On the evening of 5 January 1924, Leonard John Christian Wiese and Helen Margaret Nelson were married in Chicago, Cook County, Illinois.1 Leonard had been raised in Chicago, the son of German immigrants,2 whereas Helen had been raised in rural Yankton County, South Dakota, the daughter of Danish immigrants.3 The couple met when Leonard sought work in South Dakota, and he and Helen bonded over a shared love of music.4 Leonard and his bride-to-be then moved to Chicago, where they were wed in the home of Leonard’s widowed mother.5 Since Helen’s family was not able to be with them, she wrote a detailed letter home describing their wedding day:

My dear folks,

Now I think that this letter will have to be passed around so I won’t have to repeat all the details of the past few days. We are married! Yes. Now then I will endeavor to tell you the points which I think will be of interest to you.

My dress was very plain but everyone liked it. Dark brown brocaded silk with short sleeves and sort of a drape on the skirt. I have a new coat and hat and new satin shoes.

Well, there were eighteen grown people here. We were married at 9:30. Stanley Smith played the wedding march and Irene and I came from upstairs and met the other two in the room. After the ceremony, a shower of rice descended upon us and the best man and several of the others took advantage of the privilege of kissing the bride. So it was on the order of some of the weddings you read about!!!

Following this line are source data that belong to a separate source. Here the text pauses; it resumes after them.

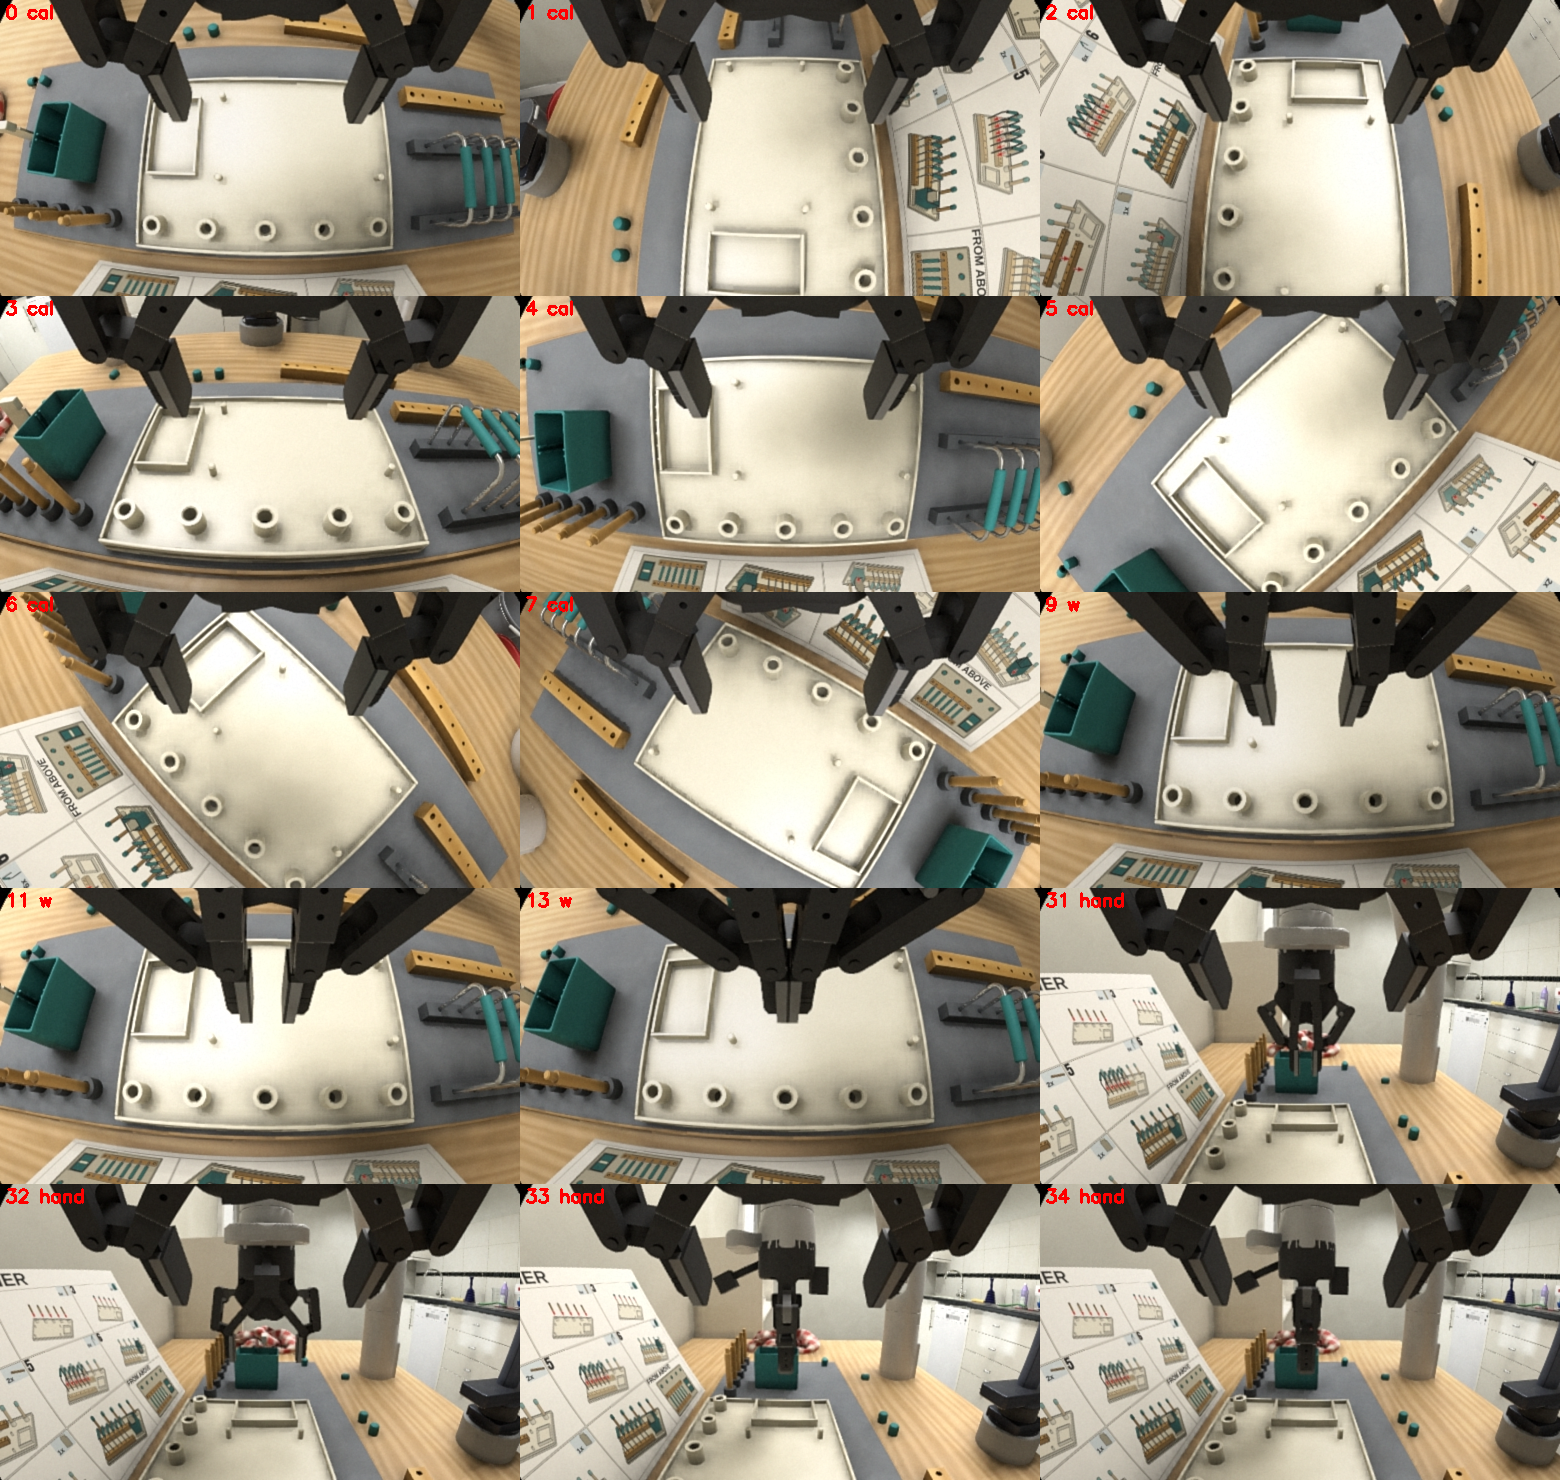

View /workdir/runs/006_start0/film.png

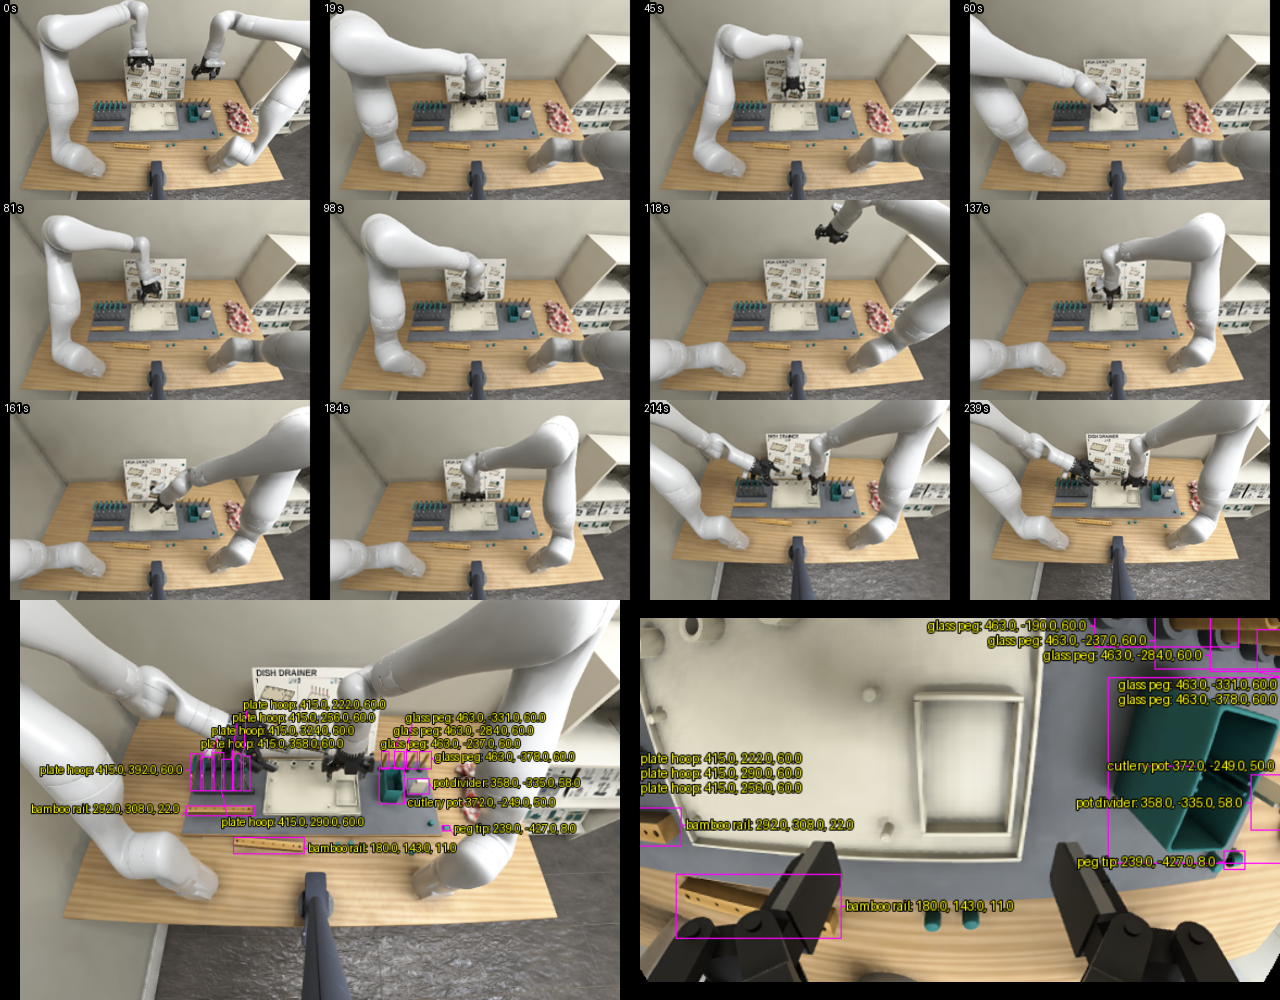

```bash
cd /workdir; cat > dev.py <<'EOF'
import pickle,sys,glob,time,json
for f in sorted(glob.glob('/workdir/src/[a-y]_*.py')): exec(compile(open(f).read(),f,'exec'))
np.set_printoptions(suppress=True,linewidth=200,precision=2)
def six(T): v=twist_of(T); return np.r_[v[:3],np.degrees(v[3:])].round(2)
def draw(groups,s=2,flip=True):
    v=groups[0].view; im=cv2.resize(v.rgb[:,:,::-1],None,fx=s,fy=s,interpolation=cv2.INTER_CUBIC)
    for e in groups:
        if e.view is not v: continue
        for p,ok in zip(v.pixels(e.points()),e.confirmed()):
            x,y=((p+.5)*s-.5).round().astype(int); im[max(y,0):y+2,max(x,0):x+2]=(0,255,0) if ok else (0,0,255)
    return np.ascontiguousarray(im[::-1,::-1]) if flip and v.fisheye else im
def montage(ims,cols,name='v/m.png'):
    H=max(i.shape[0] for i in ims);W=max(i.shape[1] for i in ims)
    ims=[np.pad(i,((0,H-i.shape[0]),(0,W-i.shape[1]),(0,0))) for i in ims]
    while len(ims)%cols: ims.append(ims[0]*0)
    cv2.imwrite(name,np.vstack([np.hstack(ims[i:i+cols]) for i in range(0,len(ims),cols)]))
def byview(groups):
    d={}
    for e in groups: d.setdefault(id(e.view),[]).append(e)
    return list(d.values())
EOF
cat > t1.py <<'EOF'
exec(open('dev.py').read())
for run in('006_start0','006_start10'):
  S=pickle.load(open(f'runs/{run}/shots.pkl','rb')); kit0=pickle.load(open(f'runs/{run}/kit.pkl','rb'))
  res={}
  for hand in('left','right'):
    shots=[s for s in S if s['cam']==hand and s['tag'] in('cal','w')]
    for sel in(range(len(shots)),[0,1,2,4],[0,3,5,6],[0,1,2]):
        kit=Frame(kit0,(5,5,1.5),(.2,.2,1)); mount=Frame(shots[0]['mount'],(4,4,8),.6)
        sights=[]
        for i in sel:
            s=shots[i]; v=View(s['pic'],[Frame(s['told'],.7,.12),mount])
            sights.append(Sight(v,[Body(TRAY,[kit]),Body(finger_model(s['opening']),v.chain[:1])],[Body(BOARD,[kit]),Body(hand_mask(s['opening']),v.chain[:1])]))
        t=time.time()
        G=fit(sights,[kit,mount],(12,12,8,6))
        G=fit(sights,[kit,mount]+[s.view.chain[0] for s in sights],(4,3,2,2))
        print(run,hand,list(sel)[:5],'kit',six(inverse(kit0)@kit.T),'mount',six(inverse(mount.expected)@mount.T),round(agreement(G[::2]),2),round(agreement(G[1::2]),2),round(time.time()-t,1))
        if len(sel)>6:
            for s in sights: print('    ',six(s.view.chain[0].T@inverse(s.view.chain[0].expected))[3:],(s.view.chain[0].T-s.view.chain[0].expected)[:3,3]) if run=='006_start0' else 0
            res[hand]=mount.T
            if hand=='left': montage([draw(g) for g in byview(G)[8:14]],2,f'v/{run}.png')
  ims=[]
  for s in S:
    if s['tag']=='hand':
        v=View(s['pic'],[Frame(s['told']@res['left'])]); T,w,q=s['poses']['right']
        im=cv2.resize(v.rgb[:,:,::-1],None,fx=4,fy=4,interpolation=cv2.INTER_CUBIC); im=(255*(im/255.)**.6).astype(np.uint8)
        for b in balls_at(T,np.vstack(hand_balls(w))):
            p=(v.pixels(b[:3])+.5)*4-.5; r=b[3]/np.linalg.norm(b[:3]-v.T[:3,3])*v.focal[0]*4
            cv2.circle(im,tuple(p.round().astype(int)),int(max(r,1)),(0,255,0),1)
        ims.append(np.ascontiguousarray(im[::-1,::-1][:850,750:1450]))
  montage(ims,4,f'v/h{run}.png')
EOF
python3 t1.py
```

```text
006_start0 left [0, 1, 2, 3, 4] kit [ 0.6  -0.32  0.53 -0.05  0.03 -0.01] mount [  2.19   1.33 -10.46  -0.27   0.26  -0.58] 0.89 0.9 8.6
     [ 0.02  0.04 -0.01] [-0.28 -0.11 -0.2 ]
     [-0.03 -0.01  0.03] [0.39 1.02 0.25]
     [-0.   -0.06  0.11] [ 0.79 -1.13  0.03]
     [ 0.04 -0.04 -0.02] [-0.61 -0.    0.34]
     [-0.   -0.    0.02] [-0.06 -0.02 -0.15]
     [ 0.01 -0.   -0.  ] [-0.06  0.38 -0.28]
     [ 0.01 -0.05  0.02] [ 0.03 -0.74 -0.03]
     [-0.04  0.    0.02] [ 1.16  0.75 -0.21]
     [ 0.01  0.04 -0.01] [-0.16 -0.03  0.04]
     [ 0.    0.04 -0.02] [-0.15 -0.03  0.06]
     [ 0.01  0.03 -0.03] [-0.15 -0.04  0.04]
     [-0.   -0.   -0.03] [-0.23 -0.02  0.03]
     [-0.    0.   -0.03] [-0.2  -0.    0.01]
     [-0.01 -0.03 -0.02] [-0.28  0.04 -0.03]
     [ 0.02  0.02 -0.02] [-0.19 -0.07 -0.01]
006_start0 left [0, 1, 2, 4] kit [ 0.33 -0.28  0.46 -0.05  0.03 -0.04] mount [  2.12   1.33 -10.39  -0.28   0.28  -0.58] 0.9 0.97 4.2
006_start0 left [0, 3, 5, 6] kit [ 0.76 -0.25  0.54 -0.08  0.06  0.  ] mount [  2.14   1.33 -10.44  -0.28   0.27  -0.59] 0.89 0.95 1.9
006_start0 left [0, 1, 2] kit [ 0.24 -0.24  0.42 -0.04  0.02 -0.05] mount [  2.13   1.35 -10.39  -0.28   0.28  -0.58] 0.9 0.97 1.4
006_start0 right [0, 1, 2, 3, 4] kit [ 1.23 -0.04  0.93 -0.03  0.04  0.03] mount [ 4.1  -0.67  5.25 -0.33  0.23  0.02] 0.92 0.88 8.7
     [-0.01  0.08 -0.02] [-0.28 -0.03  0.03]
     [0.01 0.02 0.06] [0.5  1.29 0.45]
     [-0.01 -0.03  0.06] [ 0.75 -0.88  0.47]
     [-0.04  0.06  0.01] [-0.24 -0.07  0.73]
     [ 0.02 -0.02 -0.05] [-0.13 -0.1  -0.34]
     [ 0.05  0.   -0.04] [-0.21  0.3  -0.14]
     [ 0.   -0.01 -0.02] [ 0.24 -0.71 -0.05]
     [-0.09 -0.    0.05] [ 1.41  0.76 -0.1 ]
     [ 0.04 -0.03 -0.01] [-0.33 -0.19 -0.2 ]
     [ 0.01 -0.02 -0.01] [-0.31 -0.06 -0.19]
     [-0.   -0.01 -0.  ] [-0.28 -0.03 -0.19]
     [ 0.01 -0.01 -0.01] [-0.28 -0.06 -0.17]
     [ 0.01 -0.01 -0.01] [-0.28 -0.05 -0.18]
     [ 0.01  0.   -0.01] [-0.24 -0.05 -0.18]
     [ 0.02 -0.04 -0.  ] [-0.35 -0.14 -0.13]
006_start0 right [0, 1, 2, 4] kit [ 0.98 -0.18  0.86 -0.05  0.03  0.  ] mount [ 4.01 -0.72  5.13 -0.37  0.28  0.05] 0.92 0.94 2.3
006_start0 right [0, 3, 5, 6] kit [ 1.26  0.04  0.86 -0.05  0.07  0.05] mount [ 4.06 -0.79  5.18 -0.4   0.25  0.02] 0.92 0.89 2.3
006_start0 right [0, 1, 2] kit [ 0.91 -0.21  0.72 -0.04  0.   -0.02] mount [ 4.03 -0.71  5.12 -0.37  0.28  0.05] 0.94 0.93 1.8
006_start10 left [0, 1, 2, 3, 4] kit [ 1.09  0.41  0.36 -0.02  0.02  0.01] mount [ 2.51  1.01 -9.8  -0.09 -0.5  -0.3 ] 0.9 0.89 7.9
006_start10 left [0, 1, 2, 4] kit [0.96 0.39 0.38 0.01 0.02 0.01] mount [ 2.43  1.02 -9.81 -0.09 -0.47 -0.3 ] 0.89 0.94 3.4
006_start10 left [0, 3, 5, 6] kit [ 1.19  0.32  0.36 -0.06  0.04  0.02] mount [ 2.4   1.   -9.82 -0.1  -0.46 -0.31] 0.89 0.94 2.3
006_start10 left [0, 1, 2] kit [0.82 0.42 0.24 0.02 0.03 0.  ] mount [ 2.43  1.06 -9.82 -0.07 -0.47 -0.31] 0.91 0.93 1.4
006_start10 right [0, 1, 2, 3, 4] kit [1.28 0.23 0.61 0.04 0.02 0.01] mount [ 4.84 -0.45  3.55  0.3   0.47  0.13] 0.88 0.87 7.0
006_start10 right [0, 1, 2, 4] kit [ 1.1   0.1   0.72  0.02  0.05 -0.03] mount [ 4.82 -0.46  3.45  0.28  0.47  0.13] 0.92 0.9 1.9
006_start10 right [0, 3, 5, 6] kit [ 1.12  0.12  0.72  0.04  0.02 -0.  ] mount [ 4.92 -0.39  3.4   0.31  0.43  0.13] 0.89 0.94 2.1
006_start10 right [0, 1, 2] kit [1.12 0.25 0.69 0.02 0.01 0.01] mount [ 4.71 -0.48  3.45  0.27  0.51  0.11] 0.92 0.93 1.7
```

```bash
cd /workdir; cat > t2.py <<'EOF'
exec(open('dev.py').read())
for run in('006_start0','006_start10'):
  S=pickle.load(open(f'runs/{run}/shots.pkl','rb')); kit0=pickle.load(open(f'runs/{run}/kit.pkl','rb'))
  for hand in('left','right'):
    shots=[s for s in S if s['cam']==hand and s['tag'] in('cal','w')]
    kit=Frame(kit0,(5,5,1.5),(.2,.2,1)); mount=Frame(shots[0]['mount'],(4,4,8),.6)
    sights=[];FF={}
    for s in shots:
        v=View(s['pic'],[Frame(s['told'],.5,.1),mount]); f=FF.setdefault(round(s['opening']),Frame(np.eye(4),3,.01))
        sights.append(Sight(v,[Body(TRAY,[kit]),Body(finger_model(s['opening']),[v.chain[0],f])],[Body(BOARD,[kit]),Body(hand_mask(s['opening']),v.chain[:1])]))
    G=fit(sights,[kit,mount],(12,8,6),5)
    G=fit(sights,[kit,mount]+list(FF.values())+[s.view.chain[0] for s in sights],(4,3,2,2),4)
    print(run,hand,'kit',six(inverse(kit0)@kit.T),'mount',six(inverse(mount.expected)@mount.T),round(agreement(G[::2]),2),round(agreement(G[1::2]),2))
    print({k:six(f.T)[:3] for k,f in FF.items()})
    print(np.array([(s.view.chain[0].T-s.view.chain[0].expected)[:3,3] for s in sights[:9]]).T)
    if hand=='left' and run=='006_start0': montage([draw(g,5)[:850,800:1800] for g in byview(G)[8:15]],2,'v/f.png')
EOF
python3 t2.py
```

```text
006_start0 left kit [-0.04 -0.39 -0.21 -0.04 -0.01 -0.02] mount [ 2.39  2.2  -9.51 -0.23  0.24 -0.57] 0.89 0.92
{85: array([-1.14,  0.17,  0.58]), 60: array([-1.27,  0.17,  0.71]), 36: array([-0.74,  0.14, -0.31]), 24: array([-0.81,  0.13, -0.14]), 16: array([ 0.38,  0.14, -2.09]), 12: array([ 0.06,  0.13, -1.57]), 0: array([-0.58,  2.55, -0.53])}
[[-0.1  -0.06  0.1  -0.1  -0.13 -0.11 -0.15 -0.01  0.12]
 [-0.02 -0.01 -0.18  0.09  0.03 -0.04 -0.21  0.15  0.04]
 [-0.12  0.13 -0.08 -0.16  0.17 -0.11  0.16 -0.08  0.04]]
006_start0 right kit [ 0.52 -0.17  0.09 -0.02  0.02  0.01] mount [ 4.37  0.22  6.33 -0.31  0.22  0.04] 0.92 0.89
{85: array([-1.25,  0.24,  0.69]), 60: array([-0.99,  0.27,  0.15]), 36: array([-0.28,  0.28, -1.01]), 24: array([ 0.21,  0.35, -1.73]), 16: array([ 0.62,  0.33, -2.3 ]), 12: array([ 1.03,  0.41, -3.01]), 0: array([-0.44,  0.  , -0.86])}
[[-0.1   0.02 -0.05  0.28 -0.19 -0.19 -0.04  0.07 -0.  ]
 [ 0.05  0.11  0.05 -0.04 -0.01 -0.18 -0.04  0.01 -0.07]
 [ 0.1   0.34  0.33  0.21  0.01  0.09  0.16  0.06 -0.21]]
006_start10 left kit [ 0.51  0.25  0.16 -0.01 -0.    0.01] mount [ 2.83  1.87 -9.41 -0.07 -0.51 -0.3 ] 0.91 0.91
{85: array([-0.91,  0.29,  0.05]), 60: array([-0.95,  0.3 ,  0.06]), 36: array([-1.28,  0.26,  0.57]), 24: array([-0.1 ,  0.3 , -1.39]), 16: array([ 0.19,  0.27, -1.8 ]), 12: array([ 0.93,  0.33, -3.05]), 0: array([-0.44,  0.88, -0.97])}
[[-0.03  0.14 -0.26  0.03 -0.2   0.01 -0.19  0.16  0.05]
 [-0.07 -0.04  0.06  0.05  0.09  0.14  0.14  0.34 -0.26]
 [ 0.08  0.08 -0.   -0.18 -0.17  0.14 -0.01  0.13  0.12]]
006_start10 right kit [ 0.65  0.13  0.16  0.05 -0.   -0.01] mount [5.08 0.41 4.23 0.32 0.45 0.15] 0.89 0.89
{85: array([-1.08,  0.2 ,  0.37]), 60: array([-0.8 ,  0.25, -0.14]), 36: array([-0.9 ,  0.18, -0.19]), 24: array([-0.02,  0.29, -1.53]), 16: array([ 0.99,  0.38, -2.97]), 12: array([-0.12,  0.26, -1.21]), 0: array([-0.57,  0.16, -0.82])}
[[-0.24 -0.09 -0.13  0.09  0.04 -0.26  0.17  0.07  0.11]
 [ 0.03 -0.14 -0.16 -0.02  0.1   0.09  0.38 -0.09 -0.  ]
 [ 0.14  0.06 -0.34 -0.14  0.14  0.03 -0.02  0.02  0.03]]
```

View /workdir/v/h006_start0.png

Then we had dinner. Turkey, chicken, mashed potatoes, peas, corn relish, cranberries, dressing, Jello, coffee, etc. A huge wedding cake adorned the center of the table. This cake was made to order. You people are going to have some of it. I baked two angel food cakes and a sponge cake. That’s all I did in helping preparations.

I spent some time at the hairdresser’s! Oh, I looked real swell!!!

After supper we had music and some of the men played cards. Then after awhile we started the Victrola and we all danced.